Another way to show that LISP was neater than Turing machines was to write a universal LISP function and show that it is briefer and more comprehensible than the description of a universal Turing machine. This was the LISP function eval[e, a], which computes the value of a LISP expression e—the second argument a being a list of assignments of values to variables (a is needed to make the recursion work). Writing eval required inventing a notation representing LISP functions as LISP data, and such a notation was devised for the purposes of the paper with no thought that it would be used to express LISP programs in practice.

S. R. Russell noticed that eval could serve as an interpreter for LISP, promptly hand coded it, and we now had a programming language with an interpreter.

The “notation representing LISP functions as LISP data,” was the parenthesized prefix syntax now beloved by Lispers and reviled or ridiculed by just about everybody else. McCarthy himself was not a big fan of this notation. He believed—to the end of his life, as far as I know—that the language deserved a more conventional “algebraic” syntax, perhaps something in the Algol tradition. The parenthesized lists were called S-expressions; the elements of the fancier notation were to be called M-expressions. In the 1977 talk McCarthy continued:

The unexpected appearance of an interpreter tended to freeze the form of the language, and some of the decisions made rather lightheartedly for the “Recursive functions…” paper later proved unfortunate…. The project of defining M-expressions precisely and compiling them or at least translating them into S-expressions was neither finalized nor explicitly abandoned. It just receded into the indefinite future, and a new generation of programmers appeared who preferred internal notation to any FORTRAN-like or ALGOL-like notation that could be devised.

I guess I’m part of that new, unregenerate, generation, who have never been weaned away from their (((()))).

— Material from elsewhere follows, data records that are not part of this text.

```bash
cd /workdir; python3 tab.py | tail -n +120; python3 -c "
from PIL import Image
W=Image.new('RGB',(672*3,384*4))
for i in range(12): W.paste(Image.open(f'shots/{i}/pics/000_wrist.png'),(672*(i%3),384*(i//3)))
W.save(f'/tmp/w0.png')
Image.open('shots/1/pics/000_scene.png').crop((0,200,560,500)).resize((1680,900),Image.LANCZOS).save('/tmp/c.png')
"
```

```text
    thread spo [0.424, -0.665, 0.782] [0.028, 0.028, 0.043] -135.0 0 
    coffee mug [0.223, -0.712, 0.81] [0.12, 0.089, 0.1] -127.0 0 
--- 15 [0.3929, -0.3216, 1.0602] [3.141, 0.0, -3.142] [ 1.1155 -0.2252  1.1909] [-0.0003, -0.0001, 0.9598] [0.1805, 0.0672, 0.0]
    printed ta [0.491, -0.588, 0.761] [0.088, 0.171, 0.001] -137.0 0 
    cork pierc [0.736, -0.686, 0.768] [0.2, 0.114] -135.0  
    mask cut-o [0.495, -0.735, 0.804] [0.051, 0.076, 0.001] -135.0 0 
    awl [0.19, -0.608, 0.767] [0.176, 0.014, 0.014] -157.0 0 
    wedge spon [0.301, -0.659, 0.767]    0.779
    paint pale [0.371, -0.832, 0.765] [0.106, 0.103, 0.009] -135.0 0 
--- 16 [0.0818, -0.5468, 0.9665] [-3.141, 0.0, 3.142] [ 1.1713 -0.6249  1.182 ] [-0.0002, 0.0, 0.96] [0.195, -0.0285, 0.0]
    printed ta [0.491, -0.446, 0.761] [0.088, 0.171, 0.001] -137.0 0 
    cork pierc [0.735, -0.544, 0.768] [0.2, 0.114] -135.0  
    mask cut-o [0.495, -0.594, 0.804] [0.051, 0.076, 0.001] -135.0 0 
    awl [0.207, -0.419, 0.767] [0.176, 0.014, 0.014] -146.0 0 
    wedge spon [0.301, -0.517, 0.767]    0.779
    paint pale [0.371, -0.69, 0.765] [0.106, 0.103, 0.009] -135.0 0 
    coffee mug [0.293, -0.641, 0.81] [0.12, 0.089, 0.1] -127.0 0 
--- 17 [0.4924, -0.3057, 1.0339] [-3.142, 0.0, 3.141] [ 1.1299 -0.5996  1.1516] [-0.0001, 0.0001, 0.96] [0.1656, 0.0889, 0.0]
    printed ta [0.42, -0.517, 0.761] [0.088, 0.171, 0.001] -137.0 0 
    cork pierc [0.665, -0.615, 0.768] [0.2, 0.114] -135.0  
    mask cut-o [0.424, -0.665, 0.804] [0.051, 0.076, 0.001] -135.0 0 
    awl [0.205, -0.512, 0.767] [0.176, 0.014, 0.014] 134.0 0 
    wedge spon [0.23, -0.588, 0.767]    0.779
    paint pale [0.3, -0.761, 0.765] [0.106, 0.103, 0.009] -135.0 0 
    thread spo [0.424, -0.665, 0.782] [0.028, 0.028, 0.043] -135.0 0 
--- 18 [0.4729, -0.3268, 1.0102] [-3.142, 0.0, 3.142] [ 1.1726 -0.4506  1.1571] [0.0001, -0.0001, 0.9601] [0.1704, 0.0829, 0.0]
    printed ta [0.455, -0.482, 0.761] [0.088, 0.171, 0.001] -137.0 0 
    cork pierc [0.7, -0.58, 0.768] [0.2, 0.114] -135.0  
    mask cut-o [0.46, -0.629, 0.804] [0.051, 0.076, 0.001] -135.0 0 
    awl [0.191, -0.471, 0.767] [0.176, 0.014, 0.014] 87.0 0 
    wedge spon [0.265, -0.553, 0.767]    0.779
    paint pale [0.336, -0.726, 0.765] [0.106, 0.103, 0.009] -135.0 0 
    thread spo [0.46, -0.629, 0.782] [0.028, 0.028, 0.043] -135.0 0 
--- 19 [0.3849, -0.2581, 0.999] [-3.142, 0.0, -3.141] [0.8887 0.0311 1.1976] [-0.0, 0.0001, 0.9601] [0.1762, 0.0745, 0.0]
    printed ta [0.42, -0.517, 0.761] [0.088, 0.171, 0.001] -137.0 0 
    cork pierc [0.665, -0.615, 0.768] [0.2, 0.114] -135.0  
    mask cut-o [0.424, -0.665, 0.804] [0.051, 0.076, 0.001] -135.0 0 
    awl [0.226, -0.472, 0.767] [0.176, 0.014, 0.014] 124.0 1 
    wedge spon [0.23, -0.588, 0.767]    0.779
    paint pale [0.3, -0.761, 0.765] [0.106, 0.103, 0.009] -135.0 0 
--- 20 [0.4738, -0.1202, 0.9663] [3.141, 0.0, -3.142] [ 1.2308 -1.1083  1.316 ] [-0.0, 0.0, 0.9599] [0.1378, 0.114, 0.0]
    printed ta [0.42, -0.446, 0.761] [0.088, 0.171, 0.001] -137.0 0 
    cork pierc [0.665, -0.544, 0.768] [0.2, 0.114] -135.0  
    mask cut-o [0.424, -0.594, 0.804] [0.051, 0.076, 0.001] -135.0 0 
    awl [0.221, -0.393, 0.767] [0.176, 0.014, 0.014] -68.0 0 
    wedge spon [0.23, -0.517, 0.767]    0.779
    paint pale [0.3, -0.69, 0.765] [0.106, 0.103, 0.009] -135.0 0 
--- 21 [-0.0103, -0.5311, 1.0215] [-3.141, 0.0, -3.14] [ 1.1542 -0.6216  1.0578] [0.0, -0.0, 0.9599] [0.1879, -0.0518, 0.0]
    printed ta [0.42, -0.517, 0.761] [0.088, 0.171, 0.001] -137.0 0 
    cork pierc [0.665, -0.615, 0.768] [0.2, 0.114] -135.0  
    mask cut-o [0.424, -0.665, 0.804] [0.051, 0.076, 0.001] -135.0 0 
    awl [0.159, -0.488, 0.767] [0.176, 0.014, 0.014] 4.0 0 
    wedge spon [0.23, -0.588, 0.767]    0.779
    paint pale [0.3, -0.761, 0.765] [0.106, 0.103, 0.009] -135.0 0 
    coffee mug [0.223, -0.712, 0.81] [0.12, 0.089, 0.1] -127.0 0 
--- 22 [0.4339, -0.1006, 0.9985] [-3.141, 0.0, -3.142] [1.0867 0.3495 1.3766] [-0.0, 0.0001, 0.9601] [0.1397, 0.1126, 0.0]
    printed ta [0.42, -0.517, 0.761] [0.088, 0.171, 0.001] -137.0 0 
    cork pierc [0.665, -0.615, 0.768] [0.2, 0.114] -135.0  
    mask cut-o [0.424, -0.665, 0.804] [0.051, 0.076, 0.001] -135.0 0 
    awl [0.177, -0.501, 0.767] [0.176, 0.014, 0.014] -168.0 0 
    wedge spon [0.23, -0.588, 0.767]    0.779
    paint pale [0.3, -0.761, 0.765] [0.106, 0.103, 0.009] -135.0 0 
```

In 2005 I attended an International Lisp Conference at Stanford. McCarthy was present throughout the proceedings but kept a low profile until the final discussion session, when he rose from his seat to make this pronouncement:

If someone set off a bomb in this room, it would wipe out half of the worldwide Lisp community. That might not be a bad thing for Lisp, because it would have to be reinvented.

There were two provocative aspects to this statement. First, the lecture hall where we were gathered held no more than a couple of hundred people, so if we represented half of the of worldwide Lisp community, the whole outfit must be pretty small potatoes. Second, if obliterating half the Lisp community would be good for the language, then we must have gone badly astray somwhere in the past 50+ years.

My own view (for what it’s worth) is quite different. I’m simply amazed that so many fundamentally sound ideas were formulated so clearly so early in the history of computation. If McCarthy could get so much right in 1958, what the hell have we been doing since then?

•     •     •

One more reminiscence of John McCarthy. He was a great prognosticator and futurist. In the introduction to a Scientific American special issue on information (September 1966), he wrote presciently about a the prospect of putting a computer in every home and about what we now call cloud computing. (He filled in more details on these themes in a 1970 paper.)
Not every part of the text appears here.